O que Deus chama eficazmente, também livremente justifica. Esta justificação não consiste em Deus em fundir neles a justiça, mas perdoar seus pecados e em considerar e aceitar as suas pessoas como justas. Deus não justifica em razão de quaisquer coisas neles operada ou por eles feita, mas somente em consideração da obra de Cristo; não lhes imputando como justiça a própria fé, o ato de crer, ou qualquer outro ato de obediência evangélica, mas imputando-lhes a obediência e a satisfação de Cristo, quando eles o recebem e de si mesmos, mas como dom de Deus.[14]

Sendo assim, a confissão de Westminster expressa a justificação pela fé numa perspectiva da soberania de Deus, “pois na justificação acontecem duas coisas: a culpa é remida e a justiça é imputada”,[15] neste sentido o Catecismo Maior aborda a justificação como um presente de Deus para os escolhidos. Estas duas obras, que têm um grande valor histórico, acrescentam e muito à teologia reformada, pois ambas abordam as imperfeições humanas no que tange à prática das boas obras para a salvação, e enfatizam que toda boa obra provém inteiramente do Espírito de Cristo, com ela mesma descreve:

A capacidade de fazer boas obras de modo algum provém dos crentes, mas inteiramente do Espírito de Cristo. A fim de que sejam para isso habilitados, além da graça que já receberam, é necessário que recebam a influência efetiva do mesmo Espírito Santo para operar neles tanto o querer como o realizar segundo o seu beneplácito, contudo, não devem tornar negligentes, como se não fossem obrigados a cumprir qualquer dever senão quando movidos especialmente pelo Espírito; pelo contrário, devem esforçar-se por dinamizar a graça de Deus que está neles.[16]
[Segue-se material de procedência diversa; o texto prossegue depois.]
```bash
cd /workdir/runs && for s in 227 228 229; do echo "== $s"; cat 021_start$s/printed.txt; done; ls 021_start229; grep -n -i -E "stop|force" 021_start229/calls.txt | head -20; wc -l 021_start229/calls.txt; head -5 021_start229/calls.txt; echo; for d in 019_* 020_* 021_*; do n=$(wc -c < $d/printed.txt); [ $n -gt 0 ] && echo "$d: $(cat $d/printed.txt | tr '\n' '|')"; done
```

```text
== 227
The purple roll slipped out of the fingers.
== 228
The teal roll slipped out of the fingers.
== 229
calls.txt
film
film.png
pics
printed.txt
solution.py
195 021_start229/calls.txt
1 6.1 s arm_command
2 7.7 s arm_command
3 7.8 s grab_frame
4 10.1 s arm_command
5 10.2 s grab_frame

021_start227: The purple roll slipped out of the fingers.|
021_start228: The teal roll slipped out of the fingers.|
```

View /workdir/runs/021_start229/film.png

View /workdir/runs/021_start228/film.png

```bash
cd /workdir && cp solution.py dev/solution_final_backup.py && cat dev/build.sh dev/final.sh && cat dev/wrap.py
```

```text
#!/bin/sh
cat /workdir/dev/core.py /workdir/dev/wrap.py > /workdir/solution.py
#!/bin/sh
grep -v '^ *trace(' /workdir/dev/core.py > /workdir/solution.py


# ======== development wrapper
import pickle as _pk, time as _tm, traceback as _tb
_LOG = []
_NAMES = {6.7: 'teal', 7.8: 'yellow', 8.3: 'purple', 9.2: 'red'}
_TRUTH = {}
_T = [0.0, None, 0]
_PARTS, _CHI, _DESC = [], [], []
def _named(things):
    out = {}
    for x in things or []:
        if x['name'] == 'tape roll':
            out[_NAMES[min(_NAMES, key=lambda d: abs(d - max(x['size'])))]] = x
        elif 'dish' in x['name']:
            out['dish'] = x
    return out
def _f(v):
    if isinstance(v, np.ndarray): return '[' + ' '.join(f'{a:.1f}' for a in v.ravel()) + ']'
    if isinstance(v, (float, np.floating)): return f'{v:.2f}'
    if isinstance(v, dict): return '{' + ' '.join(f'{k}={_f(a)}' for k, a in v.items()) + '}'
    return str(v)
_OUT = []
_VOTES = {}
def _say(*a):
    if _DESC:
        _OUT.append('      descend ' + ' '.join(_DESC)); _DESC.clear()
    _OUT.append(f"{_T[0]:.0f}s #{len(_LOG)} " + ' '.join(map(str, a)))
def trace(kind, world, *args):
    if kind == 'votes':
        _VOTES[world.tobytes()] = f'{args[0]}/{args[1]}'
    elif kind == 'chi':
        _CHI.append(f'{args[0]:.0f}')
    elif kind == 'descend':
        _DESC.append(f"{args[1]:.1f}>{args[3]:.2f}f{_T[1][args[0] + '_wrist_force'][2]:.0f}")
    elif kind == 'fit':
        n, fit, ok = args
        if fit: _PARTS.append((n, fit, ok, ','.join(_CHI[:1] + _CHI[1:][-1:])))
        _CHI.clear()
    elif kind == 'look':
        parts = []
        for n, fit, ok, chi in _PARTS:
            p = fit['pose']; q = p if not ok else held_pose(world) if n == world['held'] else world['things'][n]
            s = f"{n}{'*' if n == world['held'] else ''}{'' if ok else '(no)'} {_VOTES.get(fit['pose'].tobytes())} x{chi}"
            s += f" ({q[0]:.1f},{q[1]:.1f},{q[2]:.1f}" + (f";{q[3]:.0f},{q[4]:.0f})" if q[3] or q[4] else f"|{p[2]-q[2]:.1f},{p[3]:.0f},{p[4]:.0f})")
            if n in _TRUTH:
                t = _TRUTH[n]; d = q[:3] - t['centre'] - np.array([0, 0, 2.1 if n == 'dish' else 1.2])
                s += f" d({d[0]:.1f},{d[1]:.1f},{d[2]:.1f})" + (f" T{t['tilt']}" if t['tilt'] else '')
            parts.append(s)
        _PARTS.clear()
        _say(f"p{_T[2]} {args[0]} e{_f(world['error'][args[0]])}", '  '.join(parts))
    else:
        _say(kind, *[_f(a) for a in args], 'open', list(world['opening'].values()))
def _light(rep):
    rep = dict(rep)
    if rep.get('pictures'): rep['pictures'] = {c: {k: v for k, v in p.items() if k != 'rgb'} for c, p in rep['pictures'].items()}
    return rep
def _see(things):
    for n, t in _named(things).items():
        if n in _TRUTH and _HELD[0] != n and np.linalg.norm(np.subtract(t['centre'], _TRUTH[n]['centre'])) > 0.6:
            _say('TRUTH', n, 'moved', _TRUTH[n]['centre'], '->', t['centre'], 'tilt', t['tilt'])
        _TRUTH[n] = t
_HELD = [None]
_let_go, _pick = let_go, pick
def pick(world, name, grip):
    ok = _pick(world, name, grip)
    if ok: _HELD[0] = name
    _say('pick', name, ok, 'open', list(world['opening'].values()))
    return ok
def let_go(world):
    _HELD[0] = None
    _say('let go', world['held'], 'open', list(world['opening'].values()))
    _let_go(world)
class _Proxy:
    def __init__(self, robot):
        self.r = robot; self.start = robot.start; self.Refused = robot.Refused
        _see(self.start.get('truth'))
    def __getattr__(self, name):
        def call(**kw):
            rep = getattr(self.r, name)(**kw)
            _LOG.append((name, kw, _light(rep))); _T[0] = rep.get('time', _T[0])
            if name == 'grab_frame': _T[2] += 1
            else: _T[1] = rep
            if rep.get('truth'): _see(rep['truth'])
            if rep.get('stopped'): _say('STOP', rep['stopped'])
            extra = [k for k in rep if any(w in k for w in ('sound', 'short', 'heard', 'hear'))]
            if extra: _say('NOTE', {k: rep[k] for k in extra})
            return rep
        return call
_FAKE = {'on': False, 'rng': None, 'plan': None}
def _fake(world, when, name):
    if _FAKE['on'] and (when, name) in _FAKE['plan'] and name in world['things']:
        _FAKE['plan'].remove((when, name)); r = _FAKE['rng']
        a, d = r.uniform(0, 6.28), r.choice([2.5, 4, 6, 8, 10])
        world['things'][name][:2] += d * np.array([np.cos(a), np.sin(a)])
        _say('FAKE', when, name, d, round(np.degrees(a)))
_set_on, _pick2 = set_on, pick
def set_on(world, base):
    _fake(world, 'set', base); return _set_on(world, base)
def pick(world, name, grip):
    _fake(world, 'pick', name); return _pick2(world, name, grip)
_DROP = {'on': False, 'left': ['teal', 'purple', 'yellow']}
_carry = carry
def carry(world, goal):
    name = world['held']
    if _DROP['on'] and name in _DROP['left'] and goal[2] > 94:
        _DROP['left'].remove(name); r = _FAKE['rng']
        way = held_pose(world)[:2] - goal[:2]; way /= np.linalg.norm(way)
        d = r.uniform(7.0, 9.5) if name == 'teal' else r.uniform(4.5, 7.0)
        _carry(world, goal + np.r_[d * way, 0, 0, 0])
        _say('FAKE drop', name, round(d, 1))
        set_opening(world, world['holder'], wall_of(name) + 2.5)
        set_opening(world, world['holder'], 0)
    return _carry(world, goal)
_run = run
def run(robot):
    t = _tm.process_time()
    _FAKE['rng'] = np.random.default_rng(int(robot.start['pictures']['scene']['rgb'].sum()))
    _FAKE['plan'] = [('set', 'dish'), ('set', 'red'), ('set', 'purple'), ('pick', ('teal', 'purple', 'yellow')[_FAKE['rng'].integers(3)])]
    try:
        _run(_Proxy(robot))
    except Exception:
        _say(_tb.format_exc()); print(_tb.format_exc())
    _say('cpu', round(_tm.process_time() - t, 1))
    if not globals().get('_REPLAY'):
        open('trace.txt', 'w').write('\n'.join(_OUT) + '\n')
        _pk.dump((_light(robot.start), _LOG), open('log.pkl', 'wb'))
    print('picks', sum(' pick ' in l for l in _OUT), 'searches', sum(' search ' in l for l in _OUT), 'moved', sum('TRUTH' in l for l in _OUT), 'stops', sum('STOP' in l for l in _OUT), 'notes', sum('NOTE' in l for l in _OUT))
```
Diferentemente do Concílio de Trento, a Confissão de Westminster aborda que o pecador não faz boas obras para a salvação, porém, as práticas, porque foi habilitado para tais. Isso, no entanto, implica em dizer que é dever e obrigação do pecador justificado exercer a prática das boas obras, não por méritos, mas por obediência de um coração grato ao Senhor como descreve Fl. 2:12 “Assim, pois, amados meus, como sempre obedeceste, não só a minha presença, porém muito mais agora na minha ausência, desenvolvei a vossa salvação com temor e tremor”.
Neste caso, observa-se que as boas obras são questões de obediência e desenvolvimento da salvação que nos foi dado sem mérito algum. Porém, todos aqueles que foram justificados pela fé em Cristo Jesus, foram habilitado para a prática das boas obras, e impulsionados a dinamizar a graça que há nele.[17] Assim sendo, a doutrina reformada apresenta uma fé viva e marcante que é resultado da ação extraordinária de Cristo, e fica evidente e claro, que a fé sempre foi apresentada como um objeto ao invés de sujeito. Ela é um instrumento de que Deus se utiliza para que o pecador esteja respondendo ao chamado eficaz e assim seja considerado como justo para que as obras preparadas antes da fundação do mundo se realizem e se concretizem pra que aos olhos de Deus, se tornem perfeitas em Cristo Jesus.

 Conclusão

A teologia reformada entende que a justificação é um atributo de Deus. E neste caso, ela declara que Ele é quem justifica por intermédio da fé em Cristo Jesus, na qual, é a base para a justificação.
A doutrina da Justificação pela fé segundo a Teologia Reformada, se diferencia entre os conceitos de justificação romanista que entende a justificação como algo que pode ser adquirida por meio das obras. A teologia reformada  vê as obras como sendo nulas para a salvação e entende que todos os que foram justificados, foram habilitados para a prática das boas obras, como sendo, uma manifestação de gratidão ao Senhor.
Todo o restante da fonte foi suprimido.